Vuelvo de un país, Argentina, en el que España se llama Allá. Simplemente, sin adjetivos, sin intenciones ocultas, sin ánimo peyorativo, sin reivindicaciones del pasado, sin nada. Italia es allá en Italia, pero España es solo Allá. Allá, una mera cuestión de perspectiva, una marca en el atlas mundial, una constatación espacial. Allá hablan raro, como las voces del GPS. Allá no tienen tierra para construir. Allá viven el fútbol de manera diferente. Allá el corte de la carne es distinto. Allá no se tocan tanto como nosotros, son más ariscos. Allá la luna viaja al revés. Allá la vida está tan cara como acá, aunque los sueldos son más altos. Cambiar el nombre propio por un adverbio de tiempo es una manera como otra cualquiera de restar peso a la relación, como usar un apelativo en diminutivo para llamar a la pareja. Y funciona, porque descuadra, porque deslocaliza los ombligos, porque obliga a pensar que no siempre podemos estar en el mismo sitio. Porque todo se ve mucho más pequeño si lo observamos con un catalejo. Y mejor.
Desde el otro lado del mar, durante mi breve estancia, Allá se quemaba por las esquinas. Literal y metafóricamente. Casi holísticamente, como en un relato de Borges. Galicia ardía y Cataluña estallaba. El fuego me daba pavor, pero por muy intencionado que fuera, al final la Naturaleza y la solidaridad vecinal saben cómo contrarrestarlo. El procés, por el contrario, es un artefacto humano, un engranaje de los gobiernos. Y, como tal, preocupaba a todo el mundo, que no dejaba de preguntarme. Allá tienen un problema, decían. Y ahí lo dejaban, como invitándome a explicar algo que no entra en su cabeza. Saben lo que es la independencia, conocen la opresión y el terror, colocan una bandera en cada rincón y son nacionalistas por descarte, por afán integrador, por remanso de emigrados. Pero no entienden lo de Cataluña. Ni lo de España. Ni esa querencia que tenemos los europeos a descomponernos en moléculas. En eso que Messi le marcó tres goles a Ecuador, clasificó a la selección para el Mundial de Rusia y se acabó la conversación, porque todo el mundo estaba delante del televisor, gritando. Incluso yo, que no tengo más títulos que el de argentino consorte e irlandés nacido en el Mediterráneo.

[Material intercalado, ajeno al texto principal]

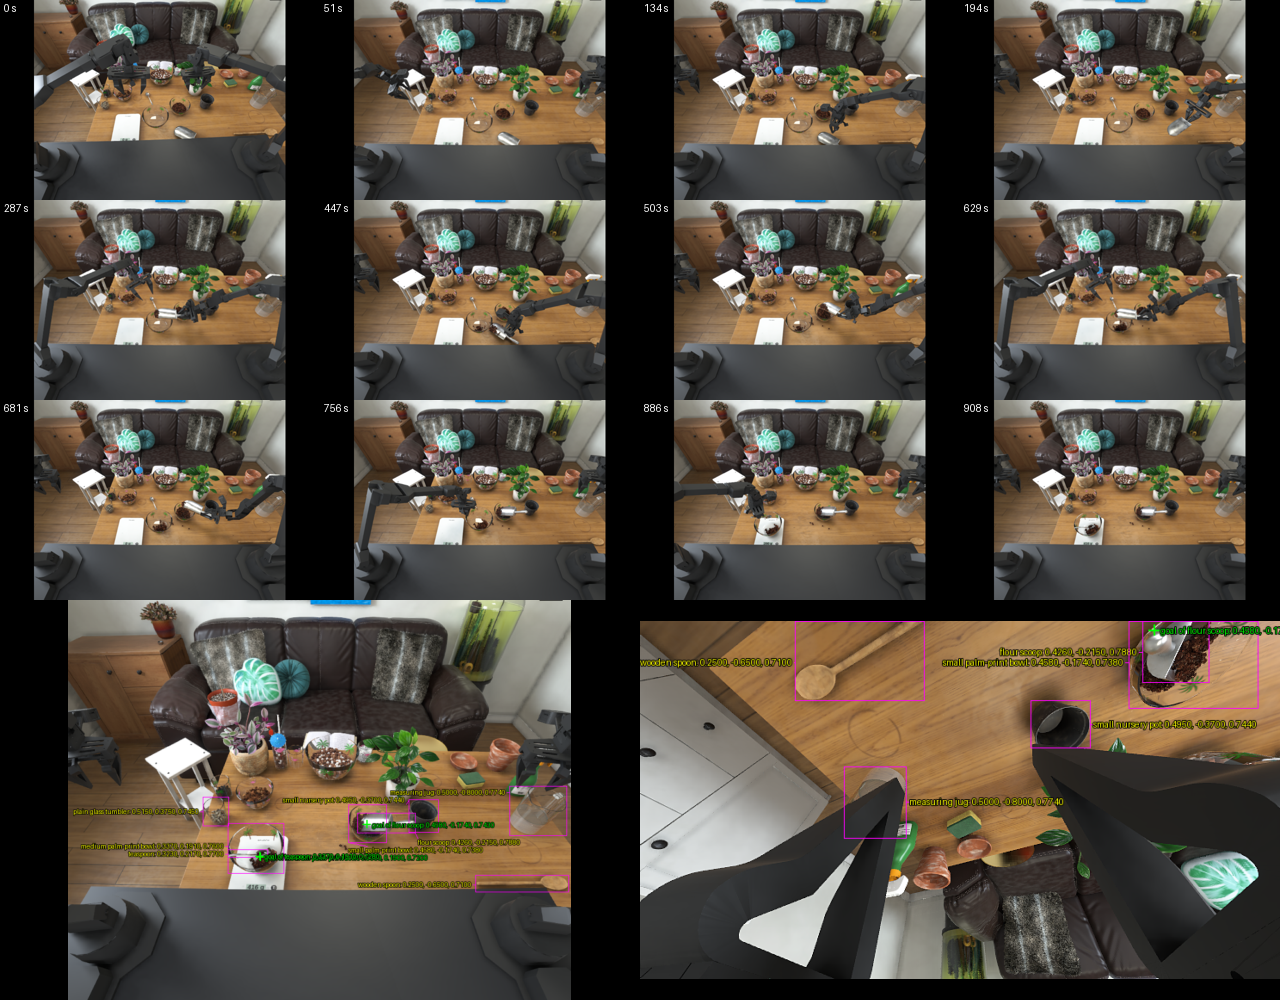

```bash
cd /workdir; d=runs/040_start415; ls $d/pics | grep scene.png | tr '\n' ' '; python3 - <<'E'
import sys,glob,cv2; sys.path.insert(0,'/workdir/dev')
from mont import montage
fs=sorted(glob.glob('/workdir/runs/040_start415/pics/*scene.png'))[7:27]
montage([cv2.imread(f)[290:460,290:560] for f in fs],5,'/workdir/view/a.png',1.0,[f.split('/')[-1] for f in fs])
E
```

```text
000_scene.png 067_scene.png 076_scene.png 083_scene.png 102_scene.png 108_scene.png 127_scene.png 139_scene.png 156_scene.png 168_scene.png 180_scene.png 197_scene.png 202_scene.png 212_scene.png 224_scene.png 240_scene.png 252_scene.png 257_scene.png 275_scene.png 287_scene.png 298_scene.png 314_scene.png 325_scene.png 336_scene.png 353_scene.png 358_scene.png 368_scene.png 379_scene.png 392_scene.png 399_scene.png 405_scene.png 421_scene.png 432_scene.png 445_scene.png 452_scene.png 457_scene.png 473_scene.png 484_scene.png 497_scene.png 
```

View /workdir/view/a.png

Mientras Allá se ensanchaba la brecha social, yo me sentía como la pareja protagonista de Casablanca. Sonaban los cañones nazis en su avance hacia París y yo no podía evitar disfrutar de las focas del Pacífico, del verde casi árabe que proporcionan las acequias mendocinas, de los álamos de Uspallata, de la inmensidad de los Andes, de los cerros de Valparaíso, del olor de los asados, de la gracia que les produce mi acento. Allá, al regresar, me esperaba un tiempo detenido, una cantinela de días repetidos e infructuosos, como son los días de agosto, unas fachadas estampadas de banderas que se compraron con el gol de Iniesta, una insistencia machacona en todos los medios de comunicación, redes sociales incluidas, y una tendencia a romper líneas de diálogo hasta en las reuniones familiares de Navidad. Sin duda, la vida es mucho mejor cuando se observa a través de un catalejo. Y más pequeña.